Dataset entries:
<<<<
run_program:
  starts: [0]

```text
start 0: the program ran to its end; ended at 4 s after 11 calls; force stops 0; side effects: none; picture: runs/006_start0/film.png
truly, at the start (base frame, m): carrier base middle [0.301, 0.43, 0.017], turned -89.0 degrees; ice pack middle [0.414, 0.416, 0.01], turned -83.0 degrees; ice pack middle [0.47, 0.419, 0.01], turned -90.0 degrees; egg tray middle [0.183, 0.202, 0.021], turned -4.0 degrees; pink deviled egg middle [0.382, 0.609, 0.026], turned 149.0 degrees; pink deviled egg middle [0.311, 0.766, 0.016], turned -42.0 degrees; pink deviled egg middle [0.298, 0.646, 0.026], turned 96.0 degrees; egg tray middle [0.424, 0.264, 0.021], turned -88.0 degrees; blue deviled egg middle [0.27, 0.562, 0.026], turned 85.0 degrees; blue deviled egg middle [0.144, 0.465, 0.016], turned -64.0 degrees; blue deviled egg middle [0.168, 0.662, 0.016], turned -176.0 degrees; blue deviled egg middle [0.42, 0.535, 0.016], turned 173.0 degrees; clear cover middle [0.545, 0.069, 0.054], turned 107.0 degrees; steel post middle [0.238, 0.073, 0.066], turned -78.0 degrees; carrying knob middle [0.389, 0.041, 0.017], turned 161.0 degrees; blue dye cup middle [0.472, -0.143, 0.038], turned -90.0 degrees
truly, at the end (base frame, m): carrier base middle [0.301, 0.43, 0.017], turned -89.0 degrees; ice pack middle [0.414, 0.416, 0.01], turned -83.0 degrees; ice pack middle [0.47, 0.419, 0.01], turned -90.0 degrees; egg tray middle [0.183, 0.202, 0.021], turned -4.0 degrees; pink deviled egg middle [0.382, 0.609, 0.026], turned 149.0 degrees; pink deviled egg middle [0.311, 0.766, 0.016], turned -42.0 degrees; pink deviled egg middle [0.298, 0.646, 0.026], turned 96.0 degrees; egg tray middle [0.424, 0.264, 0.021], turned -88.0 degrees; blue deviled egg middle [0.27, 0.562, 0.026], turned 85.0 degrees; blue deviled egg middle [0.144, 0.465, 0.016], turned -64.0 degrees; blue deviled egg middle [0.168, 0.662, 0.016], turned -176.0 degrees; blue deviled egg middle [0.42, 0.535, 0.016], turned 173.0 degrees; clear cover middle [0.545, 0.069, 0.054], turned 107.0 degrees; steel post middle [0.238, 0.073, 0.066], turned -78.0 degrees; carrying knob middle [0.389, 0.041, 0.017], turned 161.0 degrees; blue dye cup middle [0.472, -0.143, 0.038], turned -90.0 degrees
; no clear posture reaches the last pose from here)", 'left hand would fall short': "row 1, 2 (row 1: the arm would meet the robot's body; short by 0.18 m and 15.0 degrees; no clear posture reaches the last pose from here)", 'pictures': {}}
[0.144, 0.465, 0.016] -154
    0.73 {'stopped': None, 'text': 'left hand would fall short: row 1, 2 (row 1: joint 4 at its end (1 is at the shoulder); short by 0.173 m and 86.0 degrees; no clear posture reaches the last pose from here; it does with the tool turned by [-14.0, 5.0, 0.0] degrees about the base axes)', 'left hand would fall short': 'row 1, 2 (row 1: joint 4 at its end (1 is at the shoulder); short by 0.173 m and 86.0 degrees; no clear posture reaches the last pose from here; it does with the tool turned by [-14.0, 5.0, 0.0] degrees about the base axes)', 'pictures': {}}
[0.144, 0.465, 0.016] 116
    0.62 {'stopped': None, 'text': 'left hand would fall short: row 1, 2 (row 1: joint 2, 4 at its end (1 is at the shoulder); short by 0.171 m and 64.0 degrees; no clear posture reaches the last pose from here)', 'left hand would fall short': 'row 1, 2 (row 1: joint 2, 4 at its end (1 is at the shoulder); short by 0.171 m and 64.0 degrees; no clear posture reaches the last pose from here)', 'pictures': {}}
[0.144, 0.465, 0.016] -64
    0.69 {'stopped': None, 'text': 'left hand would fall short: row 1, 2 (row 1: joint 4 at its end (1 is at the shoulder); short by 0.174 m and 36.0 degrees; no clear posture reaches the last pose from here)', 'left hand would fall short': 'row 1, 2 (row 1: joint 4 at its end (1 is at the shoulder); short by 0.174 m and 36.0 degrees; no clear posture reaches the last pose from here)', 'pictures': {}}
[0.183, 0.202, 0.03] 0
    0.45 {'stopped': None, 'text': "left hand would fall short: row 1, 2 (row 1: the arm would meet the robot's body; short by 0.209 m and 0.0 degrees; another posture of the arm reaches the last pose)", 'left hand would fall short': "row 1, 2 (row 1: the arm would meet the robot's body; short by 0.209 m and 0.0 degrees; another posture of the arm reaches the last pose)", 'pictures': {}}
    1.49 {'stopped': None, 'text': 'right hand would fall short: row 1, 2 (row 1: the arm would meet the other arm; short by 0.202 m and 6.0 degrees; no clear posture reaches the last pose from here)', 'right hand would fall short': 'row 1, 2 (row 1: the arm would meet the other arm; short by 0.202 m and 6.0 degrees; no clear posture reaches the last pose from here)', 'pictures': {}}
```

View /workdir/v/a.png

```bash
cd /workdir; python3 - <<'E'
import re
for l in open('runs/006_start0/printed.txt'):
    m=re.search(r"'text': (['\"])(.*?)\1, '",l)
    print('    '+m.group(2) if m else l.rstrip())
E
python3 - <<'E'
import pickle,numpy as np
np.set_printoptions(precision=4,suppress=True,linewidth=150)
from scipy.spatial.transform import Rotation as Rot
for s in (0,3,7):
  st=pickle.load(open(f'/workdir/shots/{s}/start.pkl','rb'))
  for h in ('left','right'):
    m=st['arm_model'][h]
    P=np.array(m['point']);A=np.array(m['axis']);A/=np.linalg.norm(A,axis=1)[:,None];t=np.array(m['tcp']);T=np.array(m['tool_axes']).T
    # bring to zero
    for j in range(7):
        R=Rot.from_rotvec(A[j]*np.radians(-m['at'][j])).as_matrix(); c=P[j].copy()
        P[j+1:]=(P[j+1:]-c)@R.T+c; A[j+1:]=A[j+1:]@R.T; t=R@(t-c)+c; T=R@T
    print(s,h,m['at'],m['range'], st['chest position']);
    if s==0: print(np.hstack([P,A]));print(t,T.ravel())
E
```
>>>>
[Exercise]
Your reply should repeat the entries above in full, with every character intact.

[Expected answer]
run_program:
  starts: [0]

```text
start 0: the program ran to its end; ended at 4 s after 11 calls; force stops 0; side effects: none; picture: runs/006_start0/film.png
truly, at the start (base frame, m): carrier base middle [0.301, 0.43, 0.017], turned -89.0 degrees; ice pack middle [0.414, 0.416, 0.01], turned -83.0 degrees; ice pack middle [0.47, 0.419, 0.01], turned -90.0 degrees; egg tray middle [0.183, 0.202, 0.021], turned -4.0 degrees; pink deviled egg middle [0.382, 0.609, 0.026], turned 149.0 degrees; pink deviled egg middle [0.311, 0.766, 0.016], turned -42.0 degrees; pink deviled egg middle [0.298, 0.646, 0.026], turned 96.0 degrees; egg tray middle [0.424, 0.264, 0.021], turned -88.0 degrees; blue deviled egg middle [0.27, 0.562, 0.026], turned 85.0 degrees; blue deviled egg middle [0.144, 0.465, 0.016], turned -64.0 degrees; blue deviled egg middle [0.168, 0.662, 0.016], turned -176.0 degrees; blue deviled egg middle [0.42, 0.535, 0.016], turned 173.0 degrees; clear cover middle [0.545, 0.069, 0.054], turned 107.0 degrees; steel post middle [0.238, 0.073, 0.066], turned -78.0 degrees; carrying knob middle [0.389, 0.041, 0.017], turned 161.0 degrees; blue dye cup middle [0.472, -0.143, 0.038], turned -90.0 degrees
truly, at the end (base frame, m): carrier base middle [0.301, 0.43, 0.017], turned -89.0 degrees; ice pack middle [0.414, 0.416, 0.01], turned -83.0 degrees; ice pack middle [0.47, 0.419, 0.01], turned -90.0 degrees; egg tray middle [0.183, 0.202, 0.021], turned -4.0 degrees; pink deviled egg middle [0.382, 0.609, 0.026], turned 149.0 degrees; pink deviled egg middle [0.311, 0.766, 0.016], turned -42.0 degrees; pink deviled egg middle [0.298, 0.646, 0.026], turned 96.0 degrees; egg tray middle [0.424, 0.264, 0.021], turned -88.0 degrees; blue deviled egg middle [0.27, 0.562, 0.026], turned 85.0 degrees; blue deviled egg middle [0.144, 0.465, 0.016], turned -64.0 degrees; blue deviled egg middle [0.168, 0.662, 0.016], turned -176.0 degrees; blue deviled egg middle [0.42, 0.535, 0.016], turned 173.0 degrees; clear cover middle [0.545, 0.069, 0.054], turned 107.0 degrees; steel post middle [0.238, 0.073, 0.066], turned -78.0 degrees; carrying knob middle [0.389, 0.041, 0.017], turned 161.0 degrees; blue dye cup middle [0.472, -0.143, 0.038], turned -90.0 degrees
; no clear posture reaches the last pose from here)", 'left hand would fall short': "row 1, 2 (row 1: the arm would meet the robot's body; short by 0.18 m and 15.0 degrees; no clear posture reaches the last pose from here)", 'pictures': {}}
[0.144, 0.465, 0.016] -154
    0.73 {'stopped': None, 'text': 'left hand would fall short: row 1, 2 (row 1: joint 4 at its end (1 is at the shoulder); short by 0.173 m and 86.0 degrees; no clear posture reaches the last pose from here; it does with the tool turned by [-14.0, 5.0, 0.0] degrees about the base axes)', 'left hand would fall short': 'row 1, 2 (row 1: joint 4 at its end (1 is at the shoulder); short by 0.173 m and 86.0 degrees; no clear posture reaches the last pose from here; it does with the tool turned by [-14.0, 5.0, 0.0] degrees about the base axes)', 'pictures': {}}
[0.144, 0.465, 0.016] 116
    0.62 {'stopped': None, 'text': 'left hand would fall short: row 1, 2 (row 1: joint 2, 4 at its end (1 is at the shoulder); short by 0.171 m and 64.0 degrees; no clear posture reaches the last pose from here)', 'left hand would fall short': 'row 1, 2 (row 1: joint 2, 4 at its end (1 is at the shoulder); short by 0.171 m and 64.0 degrees; no clear posture reaches the last pose from here)', 'pictures': {}}
[0.144, 0.465, 0.016] -64
    0.69 {'stopped': None, 'text': 'left hand would fall short: row 1, 2 (row 1: joint 4 at its end (1 is at the shoulder); short by 0.174 m and 36.0 degrees; no clear posture reaches the last pose from here)', 'left hand would fall short': 'row 1, 2 (row 1: joint 4 at its end (1 is at the shoulder); short by 0.174 m and 36.0 degrees; no clear posture reaches the last pose from here)', 'pictures': {}}
[0.183, 0.202, 0.03] 0
    0.45 {'stopped': None, 'text': "left hand would fall short: row 1, 2 (row 1: the arm would meet the robot's body; short by 0.209 m and 0.0 degrees; another posture of the arm reaches the last pose)", 'left hand would fall short': "row 1, 2 (row 1: the arm would meet the robot's body; short by 0.209 m and 0.0 degrees; another posture of the arm reaches the last pose)", 'pictures': {}}
    1.49 {'stopped': None, 'text': 'right hand would fall short: row 1, 2 (row 1: the arm would meet the other arm; short by 0.202 m and 6.0 degrees; no clear posture reaches the last pose from here)', 'right hand would fall short': 'row 1, 2 (row 1: the arm would meet the other arm; short by 0.202 m and 6.0 degrees; no clear posture reaches the last pose from here)', 'pictures': {}}
```

View /workdir/v/a.png

```bash
cd /workdir; python3 - <<'E'
import re
for l in open('runs/006_start0/printed.txt'):
    m=re.search(r"'text': (['\"])(.*?)\1, '",l)
    print('    '+m.group(2) if m else l.rstrip())
E
python3 - <<'E'
import pickle,numpy as np
np.set_printoptions(precision=4,suppress=True,linewidth=150)
from scipy.spatial.transform import Rotation as Rot
for s in (0,3,7):
  st=pickle.load(open(f'/workdir/shots/{s}/start.pkl','rb'))
  for h in ('left','right'):
    m=st['arm_model'][h]
    P=np.array(m['point']);A=np.array(m['axis']);A/=np.linalg.norm(A,axis=1)[:,None];t=np.array(m['tcp']);T=np.array(m['tool_axes']).T
    # bring to zero
    for j in range(7):
        R=Rot.from_rotvec(A[j]*np.radians(-m['at'][j])).as_matrix(); c=P[j].copy()
        P[j+1:]=(P[j+1:]-c)@R.T+c; A[j+1:]=A[j+1:]@R.T; t=R@(t-c)+c; T=R@T
    print(s,h,m['at'],m['range'], st['chest position']);
    if s==0: print(np.hstack([P,A]));print(t,T.ravel())
E
```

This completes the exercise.